Department of Anesthesiology and Pain Medicine, Konkuk University Hospital, Seoul, Korea.
Department of Anesthesiology and Pain Medicine, Seoul National University Boramae Hospital, Seoul, Korea.
Department of Anesthesiology and Pain Medicine, Seoul National University Hospital, Seoul, Korea.
Department of Anesthesiology and Pain Medicine, Chung-Ang University Hospital, Seoul, Korea. paindoctor@paran.com
Abstract

BACKGROUND: Nucleoplasty is a minimally invasive spinal surgery using a Coblation(R) technique that creates small voids within the disc. The purpose of this study was to evaluate the efficacy of cervical nucleoplasty in patients with cervical disc disorder.
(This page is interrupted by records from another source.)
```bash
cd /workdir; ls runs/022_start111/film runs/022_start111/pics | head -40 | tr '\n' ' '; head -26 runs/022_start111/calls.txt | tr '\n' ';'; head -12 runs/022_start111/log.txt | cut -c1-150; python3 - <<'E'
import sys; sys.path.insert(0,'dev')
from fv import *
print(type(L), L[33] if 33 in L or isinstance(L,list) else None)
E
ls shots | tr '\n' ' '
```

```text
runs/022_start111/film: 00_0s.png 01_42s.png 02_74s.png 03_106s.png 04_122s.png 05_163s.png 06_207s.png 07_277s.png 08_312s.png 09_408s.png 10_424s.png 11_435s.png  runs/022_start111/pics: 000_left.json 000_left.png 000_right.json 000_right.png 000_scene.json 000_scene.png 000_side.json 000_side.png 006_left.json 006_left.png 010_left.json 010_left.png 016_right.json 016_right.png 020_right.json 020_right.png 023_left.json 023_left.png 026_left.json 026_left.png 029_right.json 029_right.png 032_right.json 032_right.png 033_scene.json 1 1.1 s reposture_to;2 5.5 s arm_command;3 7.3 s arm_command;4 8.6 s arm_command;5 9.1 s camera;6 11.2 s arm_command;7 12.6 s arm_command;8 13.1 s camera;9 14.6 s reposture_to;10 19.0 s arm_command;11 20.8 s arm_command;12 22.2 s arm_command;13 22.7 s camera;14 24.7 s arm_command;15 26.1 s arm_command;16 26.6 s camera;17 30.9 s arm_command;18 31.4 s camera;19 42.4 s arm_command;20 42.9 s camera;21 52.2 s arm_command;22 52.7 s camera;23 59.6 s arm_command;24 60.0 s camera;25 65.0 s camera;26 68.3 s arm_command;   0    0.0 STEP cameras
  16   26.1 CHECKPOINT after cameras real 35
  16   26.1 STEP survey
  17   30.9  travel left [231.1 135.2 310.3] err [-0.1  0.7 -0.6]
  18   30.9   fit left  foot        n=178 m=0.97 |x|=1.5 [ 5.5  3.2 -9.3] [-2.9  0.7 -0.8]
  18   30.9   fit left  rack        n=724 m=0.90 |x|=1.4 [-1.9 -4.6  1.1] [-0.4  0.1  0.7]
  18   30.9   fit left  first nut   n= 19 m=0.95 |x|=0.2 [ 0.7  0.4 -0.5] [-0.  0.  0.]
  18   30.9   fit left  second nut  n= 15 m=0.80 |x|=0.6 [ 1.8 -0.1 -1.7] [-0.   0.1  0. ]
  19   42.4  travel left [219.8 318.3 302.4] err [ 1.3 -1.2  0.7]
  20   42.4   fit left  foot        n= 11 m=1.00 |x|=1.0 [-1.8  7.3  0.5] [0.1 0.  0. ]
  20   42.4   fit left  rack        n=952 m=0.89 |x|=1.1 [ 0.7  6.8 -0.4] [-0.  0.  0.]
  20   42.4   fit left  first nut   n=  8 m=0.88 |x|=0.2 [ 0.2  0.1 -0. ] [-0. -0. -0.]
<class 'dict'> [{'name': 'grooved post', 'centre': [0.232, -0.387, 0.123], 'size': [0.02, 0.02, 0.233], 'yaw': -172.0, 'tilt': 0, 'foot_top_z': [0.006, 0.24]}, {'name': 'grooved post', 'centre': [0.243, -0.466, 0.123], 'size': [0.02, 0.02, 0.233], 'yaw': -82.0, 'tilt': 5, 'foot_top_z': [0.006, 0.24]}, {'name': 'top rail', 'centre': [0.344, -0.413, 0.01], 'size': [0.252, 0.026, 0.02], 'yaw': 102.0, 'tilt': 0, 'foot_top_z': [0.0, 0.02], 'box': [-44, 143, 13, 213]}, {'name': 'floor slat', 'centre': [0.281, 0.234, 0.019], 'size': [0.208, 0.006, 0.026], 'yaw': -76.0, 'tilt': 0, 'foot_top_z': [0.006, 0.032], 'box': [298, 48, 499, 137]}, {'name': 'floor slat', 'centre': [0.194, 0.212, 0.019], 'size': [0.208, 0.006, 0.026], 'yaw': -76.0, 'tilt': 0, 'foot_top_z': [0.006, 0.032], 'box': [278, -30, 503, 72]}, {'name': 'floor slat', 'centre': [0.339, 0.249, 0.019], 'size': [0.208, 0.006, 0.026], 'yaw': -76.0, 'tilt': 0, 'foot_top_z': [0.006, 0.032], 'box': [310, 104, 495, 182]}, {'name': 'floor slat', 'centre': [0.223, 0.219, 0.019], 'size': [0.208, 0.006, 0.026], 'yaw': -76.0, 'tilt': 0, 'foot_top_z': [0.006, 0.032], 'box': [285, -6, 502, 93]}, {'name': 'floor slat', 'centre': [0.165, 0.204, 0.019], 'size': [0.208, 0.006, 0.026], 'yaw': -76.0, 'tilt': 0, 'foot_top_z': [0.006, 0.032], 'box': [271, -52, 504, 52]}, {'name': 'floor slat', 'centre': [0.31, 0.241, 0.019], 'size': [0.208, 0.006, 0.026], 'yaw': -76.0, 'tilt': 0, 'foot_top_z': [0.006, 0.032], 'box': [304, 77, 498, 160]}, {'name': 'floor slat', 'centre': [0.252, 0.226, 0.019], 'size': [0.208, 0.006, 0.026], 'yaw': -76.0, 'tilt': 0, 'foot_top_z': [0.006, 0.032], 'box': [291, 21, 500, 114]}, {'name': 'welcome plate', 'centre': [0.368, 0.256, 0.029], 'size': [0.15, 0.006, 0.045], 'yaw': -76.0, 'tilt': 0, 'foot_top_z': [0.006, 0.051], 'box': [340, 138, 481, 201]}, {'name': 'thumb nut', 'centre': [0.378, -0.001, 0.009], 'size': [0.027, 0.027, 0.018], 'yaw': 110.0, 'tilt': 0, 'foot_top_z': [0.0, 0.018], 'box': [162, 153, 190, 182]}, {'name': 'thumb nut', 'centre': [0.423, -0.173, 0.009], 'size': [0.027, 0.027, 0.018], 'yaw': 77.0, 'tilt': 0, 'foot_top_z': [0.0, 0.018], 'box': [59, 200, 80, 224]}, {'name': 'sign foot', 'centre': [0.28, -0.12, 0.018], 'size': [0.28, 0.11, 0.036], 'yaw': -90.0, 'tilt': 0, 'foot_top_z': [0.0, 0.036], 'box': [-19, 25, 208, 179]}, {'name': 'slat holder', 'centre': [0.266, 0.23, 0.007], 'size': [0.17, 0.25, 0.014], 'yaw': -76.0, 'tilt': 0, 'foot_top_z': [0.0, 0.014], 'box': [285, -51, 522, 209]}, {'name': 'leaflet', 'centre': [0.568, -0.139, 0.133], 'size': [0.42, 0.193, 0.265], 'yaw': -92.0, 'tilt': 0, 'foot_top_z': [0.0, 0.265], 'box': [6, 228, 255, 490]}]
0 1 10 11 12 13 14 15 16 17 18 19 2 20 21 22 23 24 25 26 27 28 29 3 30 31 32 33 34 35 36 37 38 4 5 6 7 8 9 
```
METHODS: Between March 2008 and December 2009, 22 patients with cervical disc disorders were treated with cervical nucleoplasty after failed conservative treatment. All procedures were performed under local anesthesia, and fluoroscopic guidance and voids were created in the disc with the Perc(TM) DC Spine Wand(TM). Clinical outcomes were evaluated by the Modified Macnab criteria and VAS score at preprocedure, postprocedure 1 month, and 6 months. RESULTS: Six patients had one, eight patients had two and eight patients had three discs treated; a total of 46 procedures was performed. Mean VAS reduced from 9.3 at preprocedure to 3.7 at postprocedure 1 month and to 3.4 at postprocedure 6 months. There was no significant complication related to the procedure within the first month. Outcomes were good or excellent in 17/22 (77.3%) cases. Postprocedure magnetic resonance imaging was acquired in two patients after two months showing morphologic evidence of volume reduction of protruded disc material in one patient but not in the other. CONCLUSIONS: Percutaneous decompression with a nucleoplasty using a Coblation(R) technique in the treatment of cervical disc disorder is a safe, minimally-invasive and less uncomfortable procedure, with an excellent short-term clinical outcome.